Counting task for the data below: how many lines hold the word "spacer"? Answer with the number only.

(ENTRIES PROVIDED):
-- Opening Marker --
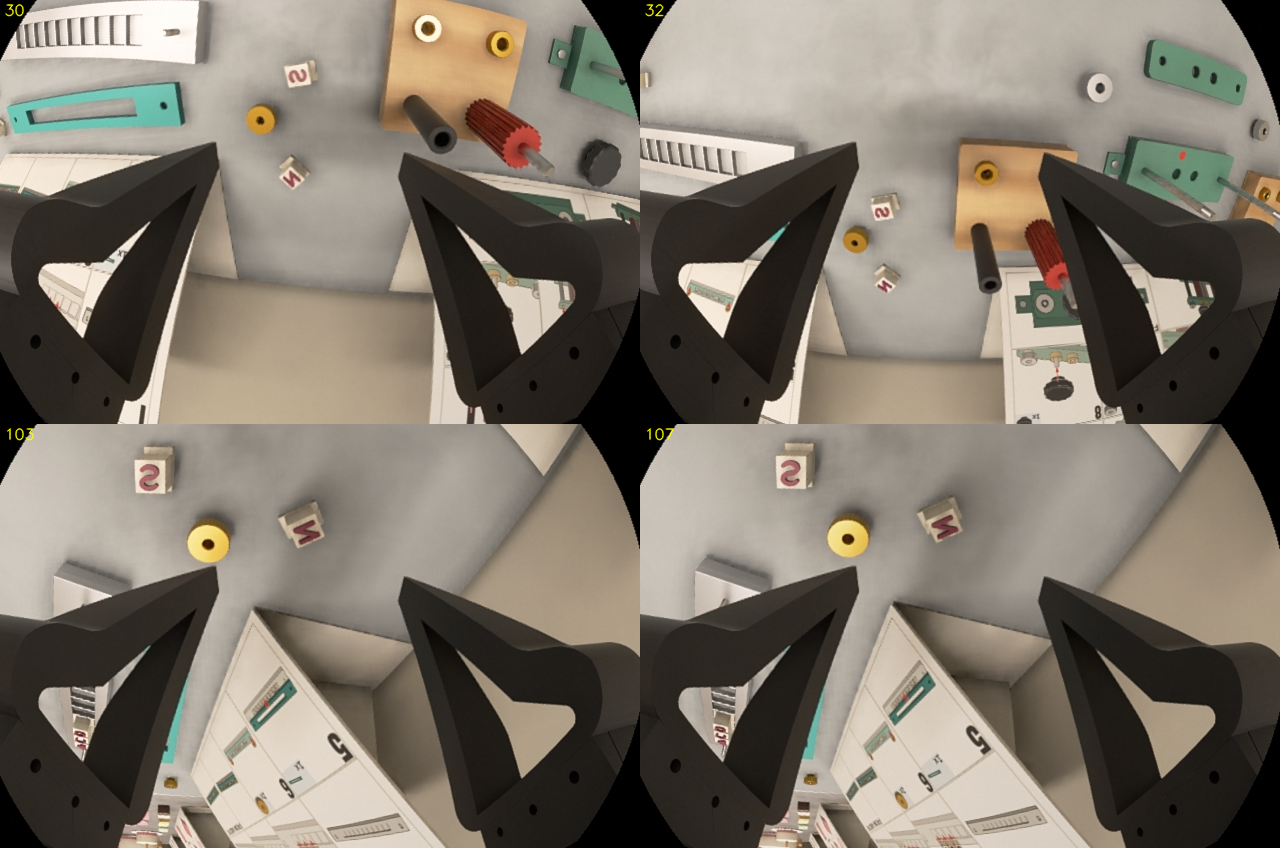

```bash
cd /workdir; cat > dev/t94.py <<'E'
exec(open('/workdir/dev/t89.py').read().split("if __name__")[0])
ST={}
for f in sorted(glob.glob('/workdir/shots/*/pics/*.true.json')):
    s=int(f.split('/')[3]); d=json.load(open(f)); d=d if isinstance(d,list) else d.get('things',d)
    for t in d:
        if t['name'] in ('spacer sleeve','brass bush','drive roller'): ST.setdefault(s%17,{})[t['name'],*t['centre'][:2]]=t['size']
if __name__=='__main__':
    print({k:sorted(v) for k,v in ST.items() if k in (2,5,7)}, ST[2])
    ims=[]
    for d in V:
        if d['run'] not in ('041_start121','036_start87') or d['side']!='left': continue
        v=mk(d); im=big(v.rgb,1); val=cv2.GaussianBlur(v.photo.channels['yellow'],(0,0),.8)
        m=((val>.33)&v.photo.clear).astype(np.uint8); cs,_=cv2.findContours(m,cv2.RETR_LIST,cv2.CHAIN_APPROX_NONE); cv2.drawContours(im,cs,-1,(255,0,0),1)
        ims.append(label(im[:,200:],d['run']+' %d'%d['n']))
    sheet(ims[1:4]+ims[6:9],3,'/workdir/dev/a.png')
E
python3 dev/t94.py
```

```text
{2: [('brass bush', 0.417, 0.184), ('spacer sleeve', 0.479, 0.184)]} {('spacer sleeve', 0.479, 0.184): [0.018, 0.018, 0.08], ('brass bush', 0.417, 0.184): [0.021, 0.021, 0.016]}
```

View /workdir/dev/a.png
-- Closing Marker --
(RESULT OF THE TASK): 2